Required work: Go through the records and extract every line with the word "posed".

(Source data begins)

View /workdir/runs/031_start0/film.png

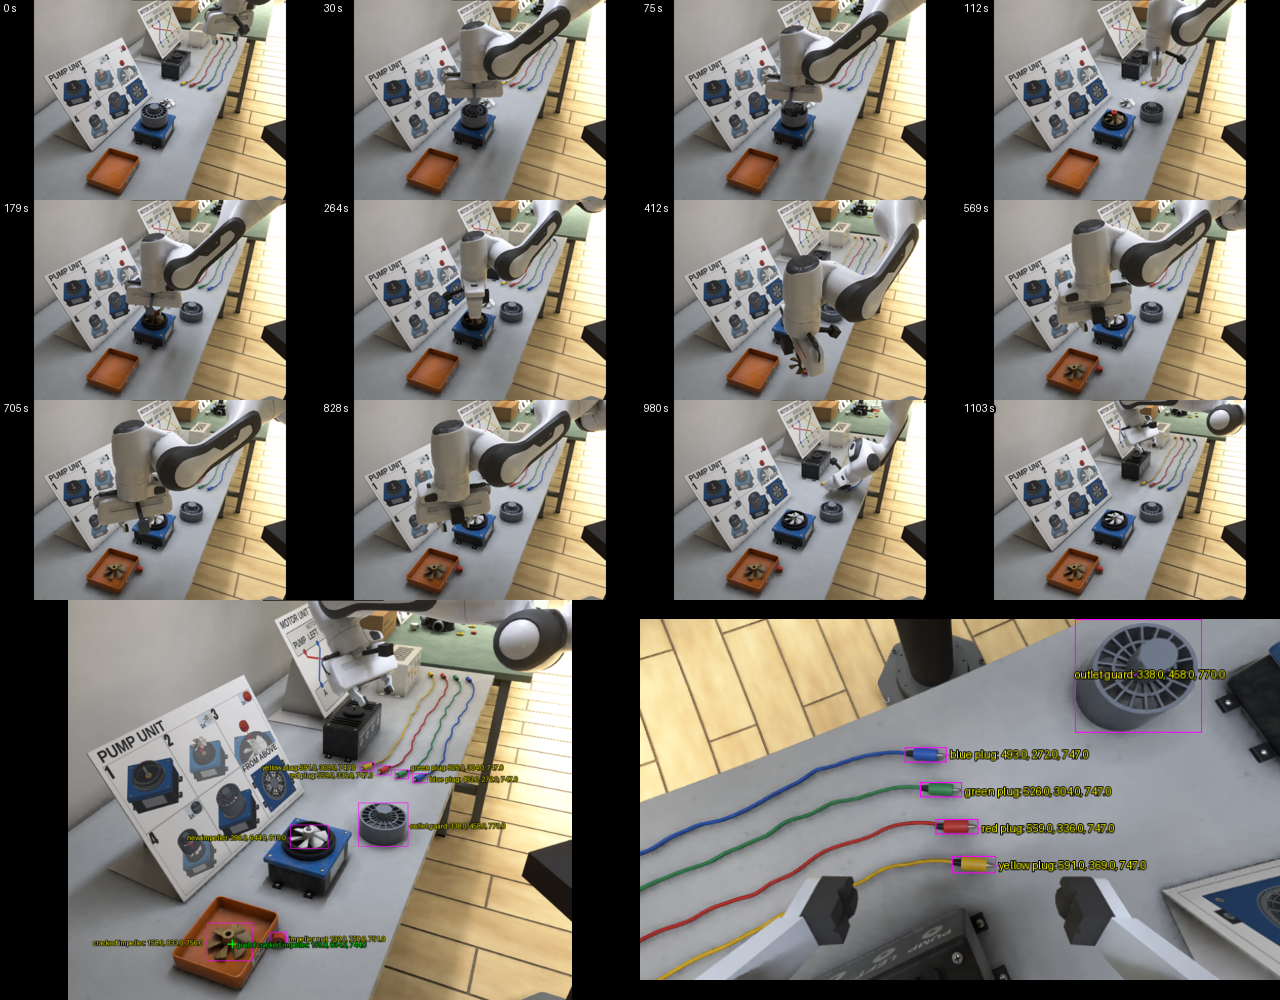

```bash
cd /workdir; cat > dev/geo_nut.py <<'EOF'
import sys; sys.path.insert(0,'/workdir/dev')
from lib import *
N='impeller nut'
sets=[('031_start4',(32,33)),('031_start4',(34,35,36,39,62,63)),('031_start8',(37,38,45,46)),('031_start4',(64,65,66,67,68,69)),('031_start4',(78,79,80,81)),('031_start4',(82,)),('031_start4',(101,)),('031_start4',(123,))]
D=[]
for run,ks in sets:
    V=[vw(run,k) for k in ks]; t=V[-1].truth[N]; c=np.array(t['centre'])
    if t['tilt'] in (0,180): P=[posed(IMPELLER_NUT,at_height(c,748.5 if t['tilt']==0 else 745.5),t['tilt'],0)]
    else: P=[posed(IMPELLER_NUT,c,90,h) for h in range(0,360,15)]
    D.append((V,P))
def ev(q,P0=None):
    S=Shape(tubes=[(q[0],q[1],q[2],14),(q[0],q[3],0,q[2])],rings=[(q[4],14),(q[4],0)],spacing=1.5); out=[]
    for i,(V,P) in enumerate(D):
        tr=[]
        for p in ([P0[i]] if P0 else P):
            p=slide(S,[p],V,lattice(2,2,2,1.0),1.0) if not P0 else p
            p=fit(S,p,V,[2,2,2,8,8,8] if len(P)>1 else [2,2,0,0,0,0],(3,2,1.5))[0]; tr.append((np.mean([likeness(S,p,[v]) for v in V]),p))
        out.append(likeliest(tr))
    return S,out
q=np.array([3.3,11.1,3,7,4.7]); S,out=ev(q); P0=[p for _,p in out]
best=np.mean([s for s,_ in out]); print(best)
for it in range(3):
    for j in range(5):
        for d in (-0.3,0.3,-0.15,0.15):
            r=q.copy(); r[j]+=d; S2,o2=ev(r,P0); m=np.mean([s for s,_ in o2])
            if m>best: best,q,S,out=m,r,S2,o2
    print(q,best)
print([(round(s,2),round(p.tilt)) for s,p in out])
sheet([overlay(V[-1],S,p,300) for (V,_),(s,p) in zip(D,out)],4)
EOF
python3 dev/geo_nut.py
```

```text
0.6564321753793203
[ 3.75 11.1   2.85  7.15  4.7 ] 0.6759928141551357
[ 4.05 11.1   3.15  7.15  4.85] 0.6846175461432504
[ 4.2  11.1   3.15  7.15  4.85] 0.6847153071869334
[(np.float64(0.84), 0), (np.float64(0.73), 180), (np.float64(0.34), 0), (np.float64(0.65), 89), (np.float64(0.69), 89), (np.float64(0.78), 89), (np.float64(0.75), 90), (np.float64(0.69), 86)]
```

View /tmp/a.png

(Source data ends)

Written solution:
    if t['tilt'] in (0,180): P=[posed(IMPELLER_NUT,at_height(c,748.5 if t['tilt']==0 else 745.5),t['tilt'],0)]
    else: P=[posed(IMPELLER_NUT,c,90,h) for h in range(0,360,15)]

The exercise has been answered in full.